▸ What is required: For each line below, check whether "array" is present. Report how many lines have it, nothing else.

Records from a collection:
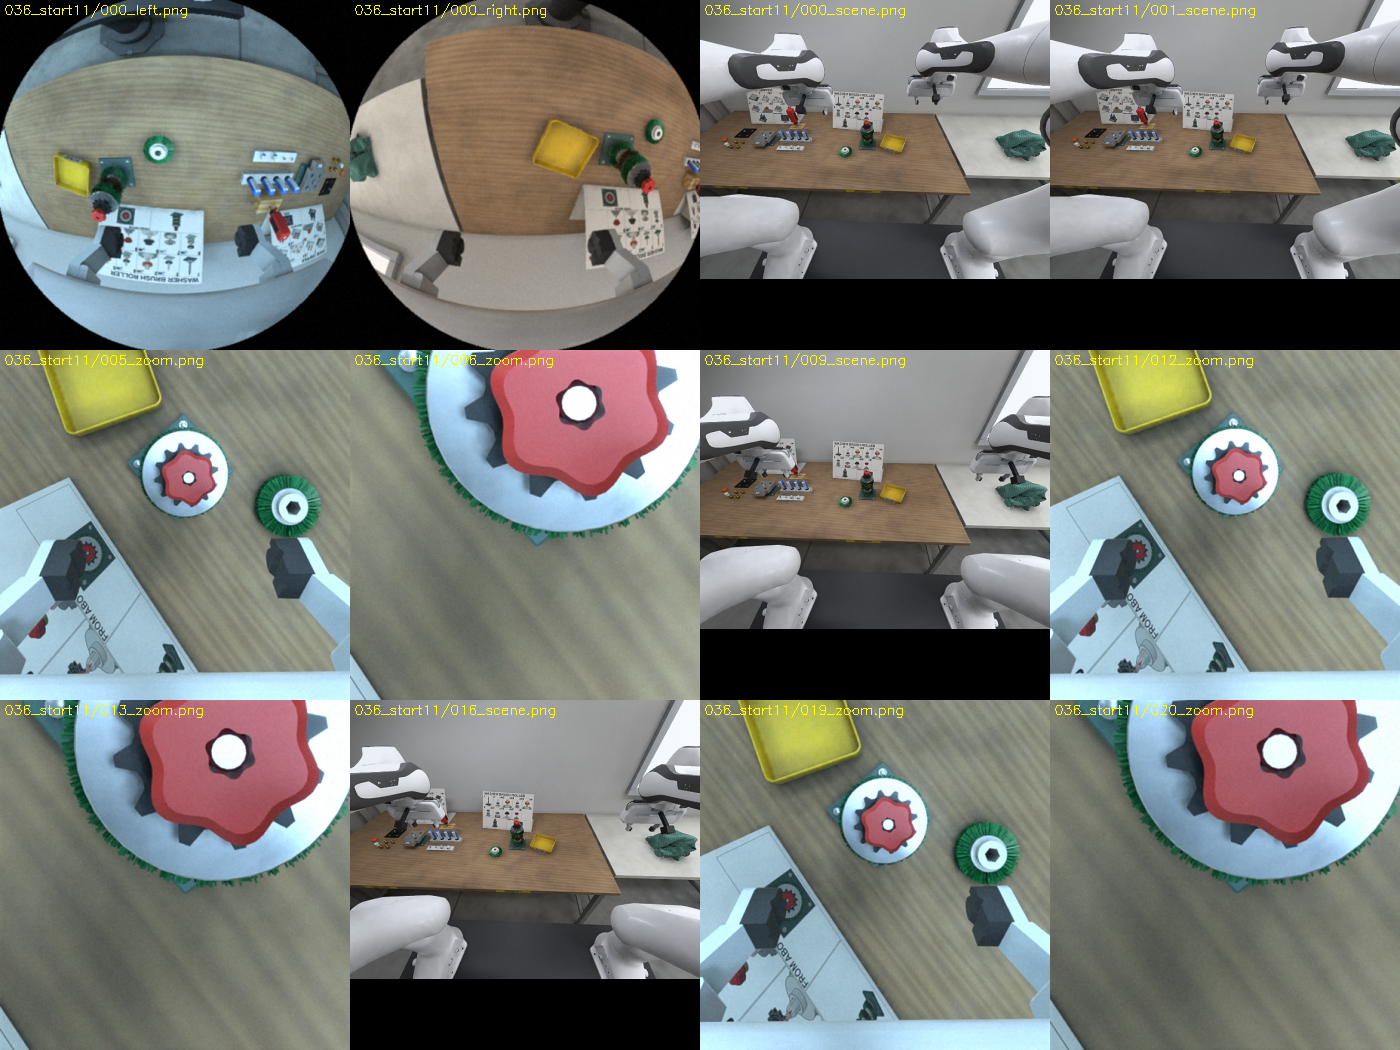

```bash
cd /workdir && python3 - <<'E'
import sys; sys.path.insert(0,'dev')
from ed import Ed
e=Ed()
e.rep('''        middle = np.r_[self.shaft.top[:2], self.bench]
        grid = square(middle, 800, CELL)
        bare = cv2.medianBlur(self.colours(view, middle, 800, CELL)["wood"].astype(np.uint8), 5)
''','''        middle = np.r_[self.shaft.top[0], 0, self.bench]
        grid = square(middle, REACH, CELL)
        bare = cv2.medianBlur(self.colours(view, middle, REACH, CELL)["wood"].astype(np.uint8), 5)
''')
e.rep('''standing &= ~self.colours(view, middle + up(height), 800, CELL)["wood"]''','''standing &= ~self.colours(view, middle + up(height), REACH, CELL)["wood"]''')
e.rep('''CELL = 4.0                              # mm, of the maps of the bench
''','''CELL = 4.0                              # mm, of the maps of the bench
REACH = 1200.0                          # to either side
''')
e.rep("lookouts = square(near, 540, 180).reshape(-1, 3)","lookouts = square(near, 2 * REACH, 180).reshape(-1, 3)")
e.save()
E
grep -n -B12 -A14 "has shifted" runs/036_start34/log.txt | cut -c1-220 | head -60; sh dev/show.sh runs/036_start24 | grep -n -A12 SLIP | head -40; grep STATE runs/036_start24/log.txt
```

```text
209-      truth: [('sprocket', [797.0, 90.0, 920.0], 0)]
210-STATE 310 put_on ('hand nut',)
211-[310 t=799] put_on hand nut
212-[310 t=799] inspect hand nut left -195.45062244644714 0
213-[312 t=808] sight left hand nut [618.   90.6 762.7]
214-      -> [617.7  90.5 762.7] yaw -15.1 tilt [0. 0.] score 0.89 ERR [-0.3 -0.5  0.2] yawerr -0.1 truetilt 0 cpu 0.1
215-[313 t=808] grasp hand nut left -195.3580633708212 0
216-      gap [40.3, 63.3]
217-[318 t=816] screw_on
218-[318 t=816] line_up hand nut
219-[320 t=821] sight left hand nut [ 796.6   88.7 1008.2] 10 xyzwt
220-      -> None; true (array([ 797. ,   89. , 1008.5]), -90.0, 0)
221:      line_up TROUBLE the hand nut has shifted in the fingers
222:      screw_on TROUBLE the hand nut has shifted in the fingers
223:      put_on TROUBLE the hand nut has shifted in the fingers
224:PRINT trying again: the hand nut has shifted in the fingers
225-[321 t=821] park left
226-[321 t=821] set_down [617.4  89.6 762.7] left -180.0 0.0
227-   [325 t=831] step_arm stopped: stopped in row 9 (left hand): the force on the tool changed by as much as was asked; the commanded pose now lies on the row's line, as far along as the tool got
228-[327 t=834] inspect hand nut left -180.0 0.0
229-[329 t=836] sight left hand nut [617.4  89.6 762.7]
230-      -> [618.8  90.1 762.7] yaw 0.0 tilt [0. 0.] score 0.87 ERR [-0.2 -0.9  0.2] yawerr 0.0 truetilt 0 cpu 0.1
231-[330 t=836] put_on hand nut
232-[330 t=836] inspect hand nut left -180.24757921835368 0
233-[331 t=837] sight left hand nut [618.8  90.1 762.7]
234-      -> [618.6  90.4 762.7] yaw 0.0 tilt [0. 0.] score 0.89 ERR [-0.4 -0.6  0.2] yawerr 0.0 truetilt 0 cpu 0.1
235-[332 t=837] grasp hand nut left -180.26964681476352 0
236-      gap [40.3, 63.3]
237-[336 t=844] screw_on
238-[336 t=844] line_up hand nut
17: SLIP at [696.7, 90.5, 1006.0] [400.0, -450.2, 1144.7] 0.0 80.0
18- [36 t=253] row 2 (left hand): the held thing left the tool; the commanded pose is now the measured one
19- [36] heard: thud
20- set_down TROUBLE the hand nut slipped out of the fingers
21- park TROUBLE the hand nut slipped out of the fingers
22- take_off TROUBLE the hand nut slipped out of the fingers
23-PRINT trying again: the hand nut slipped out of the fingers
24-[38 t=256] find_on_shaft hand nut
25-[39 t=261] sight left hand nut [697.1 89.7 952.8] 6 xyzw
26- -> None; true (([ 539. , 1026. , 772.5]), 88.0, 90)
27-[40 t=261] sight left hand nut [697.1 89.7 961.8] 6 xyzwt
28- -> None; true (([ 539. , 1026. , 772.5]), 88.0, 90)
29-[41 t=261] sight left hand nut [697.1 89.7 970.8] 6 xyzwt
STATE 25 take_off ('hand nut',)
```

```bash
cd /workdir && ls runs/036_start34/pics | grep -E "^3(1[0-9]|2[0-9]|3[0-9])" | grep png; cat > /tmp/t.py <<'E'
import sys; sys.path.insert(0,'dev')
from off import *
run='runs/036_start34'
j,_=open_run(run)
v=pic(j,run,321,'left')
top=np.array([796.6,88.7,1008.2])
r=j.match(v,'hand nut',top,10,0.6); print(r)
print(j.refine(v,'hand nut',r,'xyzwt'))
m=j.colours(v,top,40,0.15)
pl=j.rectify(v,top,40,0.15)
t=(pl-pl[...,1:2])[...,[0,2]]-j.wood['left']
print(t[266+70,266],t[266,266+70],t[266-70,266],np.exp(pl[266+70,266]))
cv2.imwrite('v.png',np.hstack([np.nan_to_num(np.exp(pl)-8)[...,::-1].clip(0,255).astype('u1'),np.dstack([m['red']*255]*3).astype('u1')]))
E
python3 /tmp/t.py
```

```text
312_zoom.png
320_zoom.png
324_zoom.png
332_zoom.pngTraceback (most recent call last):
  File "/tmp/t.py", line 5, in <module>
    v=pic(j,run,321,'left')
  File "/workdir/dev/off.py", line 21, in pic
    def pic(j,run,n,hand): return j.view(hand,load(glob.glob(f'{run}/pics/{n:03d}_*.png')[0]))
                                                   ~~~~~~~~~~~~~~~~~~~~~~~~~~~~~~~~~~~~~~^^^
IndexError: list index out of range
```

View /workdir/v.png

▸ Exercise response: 2